Nandita Vijay, Bengaluru
Tuesday, August 5, 2014, 08:00 Hrs  [IST]

Indian Society for Clinical Research (ISCR) views that the response of the regulatory authorities on the concerns raised by clinical research organisations (CROs) about some of the challenging guidelines makes it hopeful that issues will be ironed out and India could be back-in-business for human studies.

“However, winning back the confidence of the CROs will be a challenging and uphill task. Given some of the sensationalism and misinformed reporting of clinical research in India, there is a need to garner the  trust of investigators in conducting clinical research in the country and of the general public in participating in clinical research. It will take several months before we see clinical research back in India on track,” Suneela Thatte, president ISCR told Pharmabiz.

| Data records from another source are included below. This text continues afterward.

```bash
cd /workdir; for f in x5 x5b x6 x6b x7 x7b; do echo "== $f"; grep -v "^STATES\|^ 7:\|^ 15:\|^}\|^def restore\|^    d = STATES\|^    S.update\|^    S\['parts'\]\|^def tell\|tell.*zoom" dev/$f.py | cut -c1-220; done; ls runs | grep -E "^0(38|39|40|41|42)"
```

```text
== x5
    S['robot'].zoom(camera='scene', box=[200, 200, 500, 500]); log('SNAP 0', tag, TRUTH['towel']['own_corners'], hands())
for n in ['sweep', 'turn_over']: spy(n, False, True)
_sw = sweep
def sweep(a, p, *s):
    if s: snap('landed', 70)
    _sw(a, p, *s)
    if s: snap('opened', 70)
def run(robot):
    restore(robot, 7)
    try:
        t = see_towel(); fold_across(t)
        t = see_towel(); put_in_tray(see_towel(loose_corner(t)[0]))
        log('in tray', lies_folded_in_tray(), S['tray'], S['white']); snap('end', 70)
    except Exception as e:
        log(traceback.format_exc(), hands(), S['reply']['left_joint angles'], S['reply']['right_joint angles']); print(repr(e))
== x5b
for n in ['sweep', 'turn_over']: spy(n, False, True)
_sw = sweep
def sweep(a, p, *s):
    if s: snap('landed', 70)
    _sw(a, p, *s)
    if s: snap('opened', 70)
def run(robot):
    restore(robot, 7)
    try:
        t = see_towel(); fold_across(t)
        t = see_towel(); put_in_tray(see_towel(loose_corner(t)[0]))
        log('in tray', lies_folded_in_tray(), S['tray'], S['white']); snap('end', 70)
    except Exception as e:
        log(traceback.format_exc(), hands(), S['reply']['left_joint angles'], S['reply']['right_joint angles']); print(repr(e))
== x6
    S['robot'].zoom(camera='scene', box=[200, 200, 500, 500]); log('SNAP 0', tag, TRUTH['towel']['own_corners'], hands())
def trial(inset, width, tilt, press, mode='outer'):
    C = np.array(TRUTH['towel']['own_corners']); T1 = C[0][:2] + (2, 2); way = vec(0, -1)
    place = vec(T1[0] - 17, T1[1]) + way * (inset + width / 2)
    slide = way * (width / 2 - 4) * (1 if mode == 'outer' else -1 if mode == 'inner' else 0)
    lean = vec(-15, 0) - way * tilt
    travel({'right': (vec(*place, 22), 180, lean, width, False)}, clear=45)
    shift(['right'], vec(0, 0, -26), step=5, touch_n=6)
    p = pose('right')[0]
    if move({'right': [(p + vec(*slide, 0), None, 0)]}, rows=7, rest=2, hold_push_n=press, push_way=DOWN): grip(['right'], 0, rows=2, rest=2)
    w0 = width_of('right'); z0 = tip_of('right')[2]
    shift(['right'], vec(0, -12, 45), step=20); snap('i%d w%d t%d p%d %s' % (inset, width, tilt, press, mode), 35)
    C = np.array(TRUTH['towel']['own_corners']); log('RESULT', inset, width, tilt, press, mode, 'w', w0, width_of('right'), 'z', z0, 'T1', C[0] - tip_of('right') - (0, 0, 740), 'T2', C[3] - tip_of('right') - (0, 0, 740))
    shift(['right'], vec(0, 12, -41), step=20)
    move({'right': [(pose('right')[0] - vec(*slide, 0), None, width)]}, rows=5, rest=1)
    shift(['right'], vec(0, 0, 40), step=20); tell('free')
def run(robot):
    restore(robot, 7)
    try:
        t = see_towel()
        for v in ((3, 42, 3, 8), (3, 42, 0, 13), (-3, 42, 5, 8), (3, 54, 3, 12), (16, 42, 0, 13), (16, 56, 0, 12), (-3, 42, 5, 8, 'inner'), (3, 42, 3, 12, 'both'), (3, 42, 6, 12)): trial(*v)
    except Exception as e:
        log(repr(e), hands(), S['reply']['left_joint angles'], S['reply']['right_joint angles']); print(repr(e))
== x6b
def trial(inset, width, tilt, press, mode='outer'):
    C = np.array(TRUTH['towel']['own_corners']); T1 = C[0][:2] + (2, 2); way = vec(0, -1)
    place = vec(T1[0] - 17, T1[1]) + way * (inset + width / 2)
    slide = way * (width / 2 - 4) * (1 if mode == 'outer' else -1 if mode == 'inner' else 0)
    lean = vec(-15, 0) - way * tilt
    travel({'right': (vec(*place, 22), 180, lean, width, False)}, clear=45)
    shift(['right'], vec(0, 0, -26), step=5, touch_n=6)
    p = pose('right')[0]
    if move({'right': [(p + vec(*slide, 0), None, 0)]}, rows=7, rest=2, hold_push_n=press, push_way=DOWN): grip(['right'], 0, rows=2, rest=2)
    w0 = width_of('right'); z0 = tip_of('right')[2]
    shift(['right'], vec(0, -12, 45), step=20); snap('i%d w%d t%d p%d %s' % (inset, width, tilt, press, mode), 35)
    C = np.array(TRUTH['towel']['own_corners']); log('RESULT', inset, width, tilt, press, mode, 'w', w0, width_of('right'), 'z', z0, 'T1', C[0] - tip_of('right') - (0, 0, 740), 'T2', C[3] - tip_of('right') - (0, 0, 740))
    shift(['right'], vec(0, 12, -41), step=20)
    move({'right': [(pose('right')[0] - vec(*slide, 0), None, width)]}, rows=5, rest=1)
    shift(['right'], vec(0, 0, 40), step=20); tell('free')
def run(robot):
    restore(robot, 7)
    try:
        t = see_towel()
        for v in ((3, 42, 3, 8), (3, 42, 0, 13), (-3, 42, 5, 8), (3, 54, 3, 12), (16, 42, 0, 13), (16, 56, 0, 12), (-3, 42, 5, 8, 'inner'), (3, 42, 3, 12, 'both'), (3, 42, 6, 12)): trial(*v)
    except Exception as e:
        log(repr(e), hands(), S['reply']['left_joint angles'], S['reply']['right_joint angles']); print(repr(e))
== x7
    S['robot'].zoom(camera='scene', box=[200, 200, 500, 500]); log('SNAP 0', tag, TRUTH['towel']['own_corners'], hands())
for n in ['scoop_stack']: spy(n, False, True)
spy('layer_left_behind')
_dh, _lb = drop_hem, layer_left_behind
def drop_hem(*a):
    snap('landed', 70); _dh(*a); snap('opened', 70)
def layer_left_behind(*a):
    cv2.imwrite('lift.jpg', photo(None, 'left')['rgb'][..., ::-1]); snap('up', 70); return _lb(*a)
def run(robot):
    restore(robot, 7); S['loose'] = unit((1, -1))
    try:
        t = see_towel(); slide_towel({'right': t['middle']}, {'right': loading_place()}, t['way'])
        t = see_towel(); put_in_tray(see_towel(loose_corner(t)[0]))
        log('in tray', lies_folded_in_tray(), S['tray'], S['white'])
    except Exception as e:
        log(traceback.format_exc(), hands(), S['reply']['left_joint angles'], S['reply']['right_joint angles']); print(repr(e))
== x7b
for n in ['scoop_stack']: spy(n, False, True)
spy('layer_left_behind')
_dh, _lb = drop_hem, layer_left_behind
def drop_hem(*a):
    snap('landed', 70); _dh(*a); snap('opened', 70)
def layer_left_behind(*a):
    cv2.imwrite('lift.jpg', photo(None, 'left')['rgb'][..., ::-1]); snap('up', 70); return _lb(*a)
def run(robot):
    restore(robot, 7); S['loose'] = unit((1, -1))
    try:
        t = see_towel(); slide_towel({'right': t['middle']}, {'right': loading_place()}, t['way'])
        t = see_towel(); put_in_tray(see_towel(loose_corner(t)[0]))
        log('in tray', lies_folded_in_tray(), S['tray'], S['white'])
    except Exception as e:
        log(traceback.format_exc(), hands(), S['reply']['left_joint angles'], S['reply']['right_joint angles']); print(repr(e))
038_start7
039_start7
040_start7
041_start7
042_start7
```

The current regulatory environment has created a crisis in the  confidence of CROs and patients. Several Indian companies, have publicly stated their decision to move their clinical research overseas.”We need to restore confidence amongst all stakeholders in doing clinical research in India so that we do not lose out in the quest to discover and develop new medicines and in ensuring that our patients have access to these medicines”, she added.

There is need for more collaborative approach in the development of policies and guidelines that have a stakeholder feedback mechanism along with additional capacity and infrastructure at the regulatory end. There is need for consistency and stability in the regulatory office, openness, transparency and quicker responsiveness on issues addressed. All of this must however be guided by a policy framework that places clinical research at the forefront of a health agenda for the country.

One of the focus areas of the new government  is on public health education and awareness. India needs to foster an environment where patients participating in clinical research and investigators undertaking human studies do not do so in fear of its consequences. Public health education on the value of clinical research and the rights and responsibilities of patients is much needed to address the misinformation and negative perceptions that exist about the clinical research process.

However, some initiatives like the compensation guidelines, mandatory audio- visual  recording of informed consent for all clinical trial patients which disregards socio-cultural and  religious sensitivities in our country and restricting the number of studies that an investigator can undertake to an arbitrary number have been knee jerk reactions to environmental pressures, do not provide adequate guidance and go against the basic principles of research as also patient interest, said the ISCR president.